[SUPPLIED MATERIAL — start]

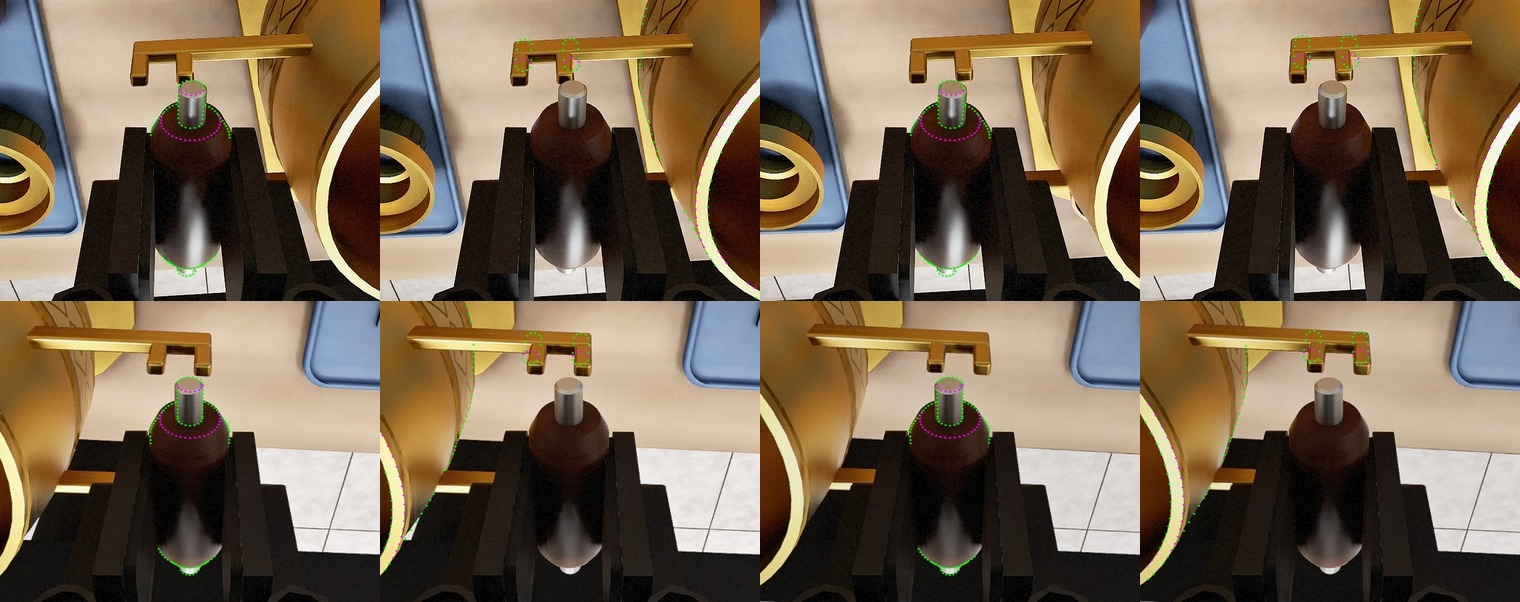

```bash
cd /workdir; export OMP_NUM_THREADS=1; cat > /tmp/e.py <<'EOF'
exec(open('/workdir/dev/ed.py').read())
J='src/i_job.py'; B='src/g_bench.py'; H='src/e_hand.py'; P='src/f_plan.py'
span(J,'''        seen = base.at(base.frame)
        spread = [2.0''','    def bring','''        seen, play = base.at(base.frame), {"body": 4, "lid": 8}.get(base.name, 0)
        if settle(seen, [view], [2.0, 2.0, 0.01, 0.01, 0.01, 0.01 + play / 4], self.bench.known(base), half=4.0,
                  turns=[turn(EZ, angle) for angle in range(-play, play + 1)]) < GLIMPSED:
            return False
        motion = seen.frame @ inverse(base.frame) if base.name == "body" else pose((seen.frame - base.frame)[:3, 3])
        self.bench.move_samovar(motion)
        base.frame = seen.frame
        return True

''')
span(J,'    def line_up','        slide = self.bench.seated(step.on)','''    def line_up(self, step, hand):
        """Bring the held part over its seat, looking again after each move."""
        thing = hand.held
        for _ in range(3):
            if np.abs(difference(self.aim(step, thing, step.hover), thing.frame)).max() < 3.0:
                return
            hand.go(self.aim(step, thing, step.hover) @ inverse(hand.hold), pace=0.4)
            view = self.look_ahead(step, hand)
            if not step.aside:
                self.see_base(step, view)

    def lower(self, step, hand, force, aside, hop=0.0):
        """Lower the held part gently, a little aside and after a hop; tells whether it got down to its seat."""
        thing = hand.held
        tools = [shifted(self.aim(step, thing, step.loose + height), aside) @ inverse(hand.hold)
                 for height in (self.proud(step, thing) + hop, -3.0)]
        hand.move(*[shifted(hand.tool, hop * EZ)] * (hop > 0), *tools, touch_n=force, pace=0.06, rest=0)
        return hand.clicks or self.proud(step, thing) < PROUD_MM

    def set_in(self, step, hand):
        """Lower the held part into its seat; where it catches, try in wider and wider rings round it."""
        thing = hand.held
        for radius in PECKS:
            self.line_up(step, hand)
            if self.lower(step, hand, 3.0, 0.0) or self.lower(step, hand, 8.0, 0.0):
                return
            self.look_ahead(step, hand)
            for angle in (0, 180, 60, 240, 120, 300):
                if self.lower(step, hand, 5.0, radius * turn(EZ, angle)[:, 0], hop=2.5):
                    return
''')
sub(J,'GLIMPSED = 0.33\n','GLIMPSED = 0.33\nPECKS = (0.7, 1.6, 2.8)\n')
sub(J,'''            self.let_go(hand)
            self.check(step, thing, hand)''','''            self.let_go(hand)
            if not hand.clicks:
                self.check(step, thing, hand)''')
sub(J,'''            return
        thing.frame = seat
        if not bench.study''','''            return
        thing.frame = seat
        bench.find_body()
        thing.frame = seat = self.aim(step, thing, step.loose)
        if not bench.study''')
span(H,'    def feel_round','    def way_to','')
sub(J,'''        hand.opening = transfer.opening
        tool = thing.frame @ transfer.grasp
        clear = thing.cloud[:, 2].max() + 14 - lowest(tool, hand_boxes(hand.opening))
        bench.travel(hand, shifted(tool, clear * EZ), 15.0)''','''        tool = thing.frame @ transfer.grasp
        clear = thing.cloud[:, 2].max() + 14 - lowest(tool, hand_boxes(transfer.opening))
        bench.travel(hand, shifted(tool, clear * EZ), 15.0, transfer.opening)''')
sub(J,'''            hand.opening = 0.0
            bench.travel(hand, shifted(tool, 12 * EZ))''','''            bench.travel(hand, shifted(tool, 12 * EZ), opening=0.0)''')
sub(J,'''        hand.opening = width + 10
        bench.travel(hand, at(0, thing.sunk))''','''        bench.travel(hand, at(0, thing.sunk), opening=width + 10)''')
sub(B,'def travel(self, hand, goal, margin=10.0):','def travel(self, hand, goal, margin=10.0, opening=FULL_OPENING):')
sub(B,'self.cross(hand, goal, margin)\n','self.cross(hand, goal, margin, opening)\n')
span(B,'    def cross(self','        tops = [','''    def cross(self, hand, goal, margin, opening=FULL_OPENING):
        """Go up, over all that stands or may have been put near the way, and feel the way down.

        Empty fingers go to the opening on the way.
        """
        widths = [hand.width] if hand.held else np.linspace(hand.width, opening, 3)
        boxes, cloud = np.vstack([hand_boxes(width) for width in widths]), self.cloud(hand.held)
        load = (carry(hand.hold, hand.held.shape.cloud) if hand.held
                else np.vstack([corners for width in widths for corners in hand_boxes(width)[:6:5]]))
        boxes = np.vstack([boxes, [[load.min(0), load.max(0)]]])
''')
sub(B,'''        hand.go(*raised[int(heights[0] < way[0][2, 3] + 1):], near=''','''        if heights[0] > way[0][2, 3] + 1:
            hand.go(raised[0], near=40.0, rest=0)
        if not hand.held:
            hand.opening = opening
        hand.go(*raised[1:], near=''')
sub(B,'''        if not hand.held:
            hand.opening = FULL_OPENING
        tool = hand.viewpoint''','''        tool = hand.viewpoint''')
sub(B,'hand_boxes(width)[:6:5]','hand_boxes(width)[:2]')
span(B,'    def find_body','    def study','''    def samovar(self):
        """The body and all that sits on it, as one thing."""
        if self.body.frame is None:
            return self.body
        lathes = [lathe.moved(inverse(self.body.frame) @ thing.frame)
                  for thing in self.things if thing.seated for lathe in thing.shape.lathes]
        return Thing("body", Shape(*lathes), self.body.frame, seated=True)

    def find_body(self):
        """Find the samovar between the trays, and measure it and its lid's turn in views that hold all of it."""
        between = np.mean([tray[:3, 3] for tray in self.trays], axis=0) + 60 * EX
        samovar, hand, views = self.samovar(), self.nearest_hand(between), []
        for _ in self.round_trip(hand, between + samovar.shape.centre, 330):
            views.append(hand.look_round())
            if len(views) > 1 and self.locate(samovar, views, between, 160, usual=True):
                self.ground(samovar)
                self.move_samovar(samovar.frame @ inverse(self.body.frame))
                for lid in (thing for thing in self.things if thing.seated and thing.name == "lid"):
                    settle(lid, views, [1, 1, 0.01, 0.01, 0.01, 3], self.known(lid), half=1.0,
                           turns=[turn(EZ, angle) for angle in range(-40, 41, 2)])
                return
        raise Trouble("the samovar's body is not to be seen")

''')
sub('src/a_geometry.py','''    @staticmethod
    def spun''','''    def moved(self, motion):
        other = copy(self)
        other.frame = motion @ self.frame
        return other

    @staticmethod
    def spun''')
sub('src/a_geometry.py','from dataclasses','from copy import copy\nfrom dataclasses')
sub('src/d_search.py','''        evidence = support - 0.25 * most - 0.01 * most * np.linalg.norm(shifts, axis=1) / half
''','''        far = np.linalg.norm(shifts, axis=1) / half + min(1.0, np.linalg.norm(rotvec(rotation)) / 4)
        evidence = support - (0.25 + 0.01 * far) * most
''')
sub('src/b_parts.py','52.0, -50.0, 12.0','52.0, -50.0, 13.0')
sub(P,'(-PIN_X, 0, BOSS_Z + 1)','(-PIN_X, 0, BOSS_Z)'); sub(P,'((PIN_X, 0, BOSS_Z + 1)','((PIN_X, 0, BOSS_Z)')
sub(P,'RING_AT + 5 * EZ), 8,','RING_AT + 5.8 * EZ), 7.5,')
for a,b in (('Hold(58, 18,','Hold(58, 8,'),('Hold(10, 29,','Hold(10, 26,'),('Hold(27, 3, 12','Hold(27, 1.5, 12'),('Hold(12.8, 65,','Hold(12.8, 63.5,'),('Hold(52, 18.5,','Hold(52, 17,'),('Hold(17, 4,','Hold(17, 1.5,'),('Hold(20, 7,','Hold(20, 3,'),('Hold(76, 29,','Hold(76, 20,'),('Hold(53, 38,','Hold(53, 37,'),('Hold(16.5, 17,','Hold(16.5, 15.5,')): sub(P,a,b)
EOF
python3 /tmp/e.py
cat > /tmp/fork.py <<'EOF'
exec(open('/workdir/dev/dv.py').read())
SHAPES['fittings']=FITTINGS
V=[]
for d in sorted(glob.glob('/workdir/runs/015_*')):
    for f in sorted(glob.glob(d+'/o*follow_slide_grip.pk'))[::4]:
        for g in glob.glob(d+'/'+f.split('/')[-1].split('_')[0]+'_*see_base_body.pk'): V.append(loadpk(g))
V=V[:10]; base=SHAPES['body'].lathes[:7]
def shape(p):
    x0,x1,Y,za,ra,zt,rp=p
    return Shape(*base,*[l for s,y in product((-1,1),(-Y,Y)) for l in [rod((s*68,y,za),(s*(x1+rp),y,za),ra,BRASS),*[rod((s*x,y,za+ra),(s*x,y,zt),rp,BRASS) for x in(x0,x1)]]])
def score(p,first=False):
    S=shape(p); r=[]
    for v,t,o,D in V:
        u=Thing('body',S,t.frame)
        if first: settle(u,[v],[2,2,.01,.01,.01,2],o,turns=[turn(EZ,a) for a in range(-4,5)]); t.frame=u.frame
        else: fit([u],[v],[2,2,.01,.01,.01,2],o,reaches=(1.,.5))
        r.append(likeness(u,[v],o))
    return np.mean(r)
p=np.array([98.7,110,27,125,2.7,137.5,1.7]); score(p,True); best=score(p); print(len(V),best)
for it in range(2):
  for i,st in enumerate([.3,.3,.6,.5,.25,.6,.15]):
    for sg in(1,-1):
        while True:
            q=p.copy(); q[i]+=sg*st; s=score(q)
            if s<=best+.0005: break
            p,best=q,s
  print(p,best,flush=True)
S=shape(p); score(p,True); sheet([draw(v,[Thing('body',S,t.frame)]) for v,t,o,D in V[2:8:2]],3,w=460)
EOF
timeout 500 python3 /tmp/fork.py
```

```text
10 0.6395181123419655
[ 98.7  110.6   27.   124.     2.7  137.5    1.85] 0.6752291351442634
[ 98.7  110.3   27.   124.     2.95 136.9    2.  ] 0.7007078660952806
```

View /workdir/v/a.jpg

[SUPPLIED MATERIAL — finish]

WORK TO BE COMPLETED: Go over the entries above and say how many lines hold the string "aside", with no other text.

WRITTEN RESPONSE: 4